3D optical surface profiler for quantifying leaf surface roughness

Authors: Abbott, Johnpaul; Zhu, Heping

Submitted to: Surface Topography: Metrology and Properties
Publication Type: Peer Reviewed Journal
Publication Acceptance Date: 8/27/2019
Publication Date: 10/18/2019
Citation: Abbott, J.R., Zhu, H. 2019. 3D optical surface profiler for quantifying leaf surface roughness. Surface Topography: Metrology and Properties. 7(4):045016. https://doi.org/10.1088/2051-672X/ab4cc6.
DOI: https://doi.org/10.1088/2051-672X/ab4cc6

Interpretive Summary: Pesticide spray application efficiency is significantly affected by leaf wettability which depends, in part, on the roughness of leaf fine scale surfaces. Accurate quantification of leaf surface roughness can lead to creating scientific guidelines for choosing optimal spray parameters to increase spray droplet retention and minimize off-target loss.
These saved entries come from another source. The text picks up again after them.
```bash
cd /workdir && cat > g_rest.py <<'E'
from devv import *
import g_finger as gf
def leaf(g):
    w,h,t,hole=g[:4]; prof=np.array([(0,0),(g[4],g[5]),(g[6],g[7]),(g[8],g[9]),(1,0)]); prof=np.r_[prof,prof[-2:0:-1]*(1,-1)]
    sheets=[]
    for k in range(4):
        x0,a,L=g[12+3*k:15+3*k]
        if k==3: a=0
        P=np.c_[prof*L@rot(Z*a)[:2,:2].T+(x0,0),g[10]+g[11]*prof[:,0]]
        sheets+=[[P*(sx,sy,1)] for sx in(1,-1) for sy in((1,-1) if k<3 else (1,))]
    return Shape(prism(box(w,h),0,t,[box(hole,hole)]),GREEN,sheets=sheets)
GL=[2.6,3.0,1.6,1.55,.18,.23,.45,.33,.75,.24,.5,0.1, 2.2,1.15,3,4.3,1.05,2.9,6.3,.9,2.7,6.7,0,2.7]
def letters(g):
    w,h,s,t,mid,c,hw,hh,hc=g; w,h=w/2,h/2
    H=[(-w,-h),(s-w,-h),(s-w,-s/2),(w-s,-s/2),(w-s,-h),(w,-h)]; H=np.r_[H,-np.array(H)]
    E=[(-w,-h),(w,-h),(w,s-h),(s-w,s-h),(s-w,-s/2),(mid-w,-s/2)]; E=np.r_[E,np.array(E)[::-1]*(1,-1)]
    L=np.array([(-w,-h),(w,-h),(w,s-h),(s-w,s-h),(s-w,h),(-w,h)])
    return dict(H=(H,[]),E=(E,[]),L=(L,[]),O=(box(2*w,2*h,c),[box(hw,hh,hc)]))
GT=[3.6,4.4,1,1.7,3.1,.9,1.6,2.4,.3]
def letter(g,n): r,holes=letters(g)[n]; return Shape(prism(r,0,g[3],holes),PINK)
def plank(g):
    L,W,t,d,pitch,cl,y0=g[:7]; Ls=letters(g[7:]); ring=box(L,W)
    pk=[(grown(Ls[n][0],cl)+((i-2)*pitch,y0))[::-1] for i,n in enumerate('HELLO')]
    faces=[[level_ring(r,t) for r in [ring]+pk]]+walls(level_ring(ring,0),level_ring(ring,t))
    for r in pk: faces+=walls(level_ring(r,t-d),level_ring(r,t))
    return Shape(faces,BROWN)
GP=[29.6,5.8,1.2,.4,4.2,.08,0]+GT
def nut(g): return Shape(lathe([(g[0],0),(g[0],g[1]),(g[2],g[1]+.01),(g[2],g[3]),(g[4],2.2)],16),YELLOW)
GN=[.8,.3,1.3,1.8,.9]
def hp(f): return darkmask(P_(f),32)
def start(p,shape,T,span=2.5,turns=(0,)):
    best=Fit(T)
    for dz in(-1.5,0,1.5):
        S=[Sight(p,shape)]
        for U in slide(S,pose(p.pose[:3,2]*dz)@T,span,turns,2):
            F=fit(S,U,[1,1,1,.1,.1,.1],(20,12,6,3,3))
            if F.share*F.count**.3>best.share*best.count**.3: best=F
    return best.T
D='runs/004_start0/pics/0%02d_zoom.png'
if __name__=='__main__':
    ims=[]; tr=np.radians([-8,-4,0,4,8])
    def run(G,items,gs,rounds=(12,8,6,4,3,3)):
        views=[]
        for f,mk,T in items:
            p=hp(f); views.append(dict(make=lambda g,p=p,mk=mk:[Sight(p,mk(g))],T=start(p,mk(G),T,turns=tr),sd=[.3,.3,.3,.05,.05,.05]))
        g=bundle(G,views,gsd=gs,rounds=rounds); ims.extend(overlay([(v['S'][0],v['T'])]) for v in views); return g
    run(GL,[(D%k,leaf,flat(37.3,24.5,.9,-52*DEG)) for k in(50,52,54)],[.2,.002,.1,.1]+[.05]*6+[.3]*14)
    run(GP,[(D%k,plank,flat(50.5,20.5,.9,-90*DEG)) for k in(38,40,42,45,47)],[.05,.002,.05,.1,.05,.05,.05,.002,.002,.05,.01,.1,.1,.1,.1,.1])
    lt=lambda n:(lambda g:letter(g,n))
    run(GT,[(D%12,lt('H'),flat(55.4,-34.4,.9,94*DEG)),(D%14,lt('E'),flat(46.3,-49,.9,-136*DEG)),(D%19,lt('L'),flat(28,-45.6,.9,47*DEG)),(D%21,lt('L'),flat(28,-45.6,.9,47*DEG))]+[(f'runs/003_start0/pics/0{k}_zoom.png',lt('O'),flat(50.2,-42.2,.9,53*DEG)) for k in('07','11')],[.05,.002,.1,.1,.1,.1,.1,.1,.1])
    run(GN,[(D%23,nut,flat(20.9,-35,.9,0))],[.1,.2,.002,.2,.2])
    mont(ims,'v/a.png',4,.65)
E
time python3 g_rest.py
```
However, there are few known reliable technologies that can achieve this direct quantification. In this research, a 3-dimentional optical surface profiler was investigated as a new method to measure leaf surface roughness at micro- and nanometer scales. Topography parameters including roughness height and skewness were identified as quantifiable metrics relating to roughness and leaf wettability. The measurement accuracy was validated by comparing the micrometer and sub-micrometer scaled roughness of seven leaf types with multi-scale structure and smooth surfaces. Test results demonstrated that the optical profiler was an effective and fast instrument for accurately measuring and quantifying leaf roughness, especially as relating to wettability. Biologists and engineers could use these metrics to better model leaf wettability and to develop more effective spray application strategies to reduce pesticide waste, cost and environmental impact.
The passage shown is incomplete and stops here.